Wah, murah. Made in Japan dan Stainless pula. Si istri langsung beli. Bukan hanya itu, kami membeli beberapa peralatan tambahan lain.

Hal ‘inddaka hallah. jual panci kah?” Kami menjelaskan bentuk dan jenis panci yang kami inginkan. Tapi jawabannya cukup mengecewakan.

“Kalau modelnya seperti itu, ada. Tapi baru datang hari Kamis.”

Wah, dua hari lagi. Hm. Kami berdiskusi dan memutuskan untuk kembali lagi dua hari kemudian.

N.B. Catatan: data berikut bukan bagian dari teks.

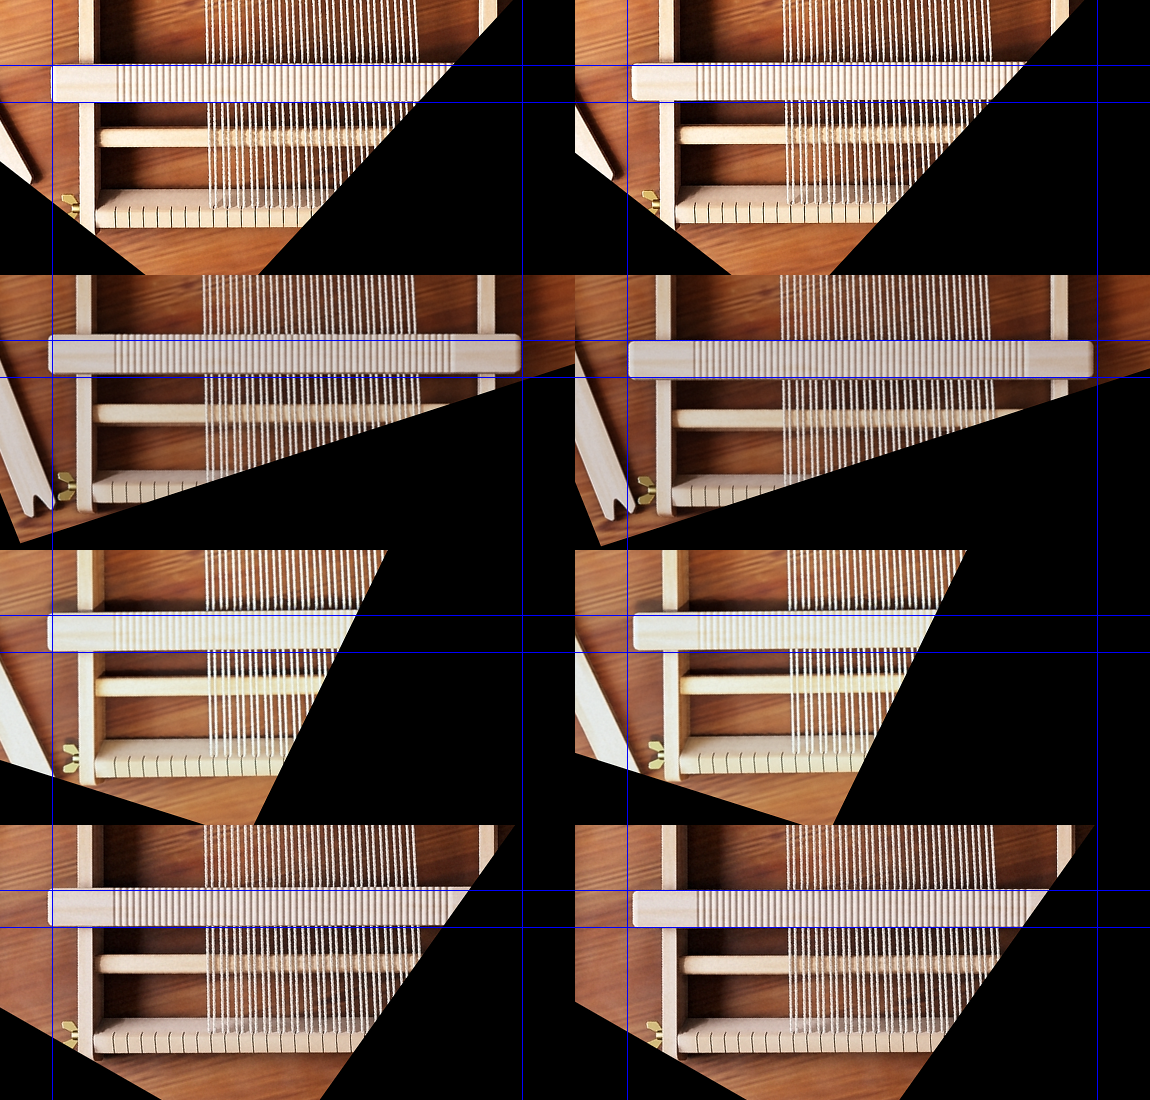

Alhamdulillah. Kami pun berpamitan sembari mencatat memori tentang si tukang panci yang berhasil memikat konsumen dengan harga miring, kualitasΒ  bagus, dan pelayanan ramah. Akhirnya, di toko inilah pepatah “Pembeli adalah raja” kami rasakan πŸ™‚

Toko dan jenis barang yang dijajakan boleh sama, tapi keterampilan memikat pembeli dengan sikap dan keramahan penjual, tergantung pada tingkat pendidikan dan pergaulan di masyarakat.(!)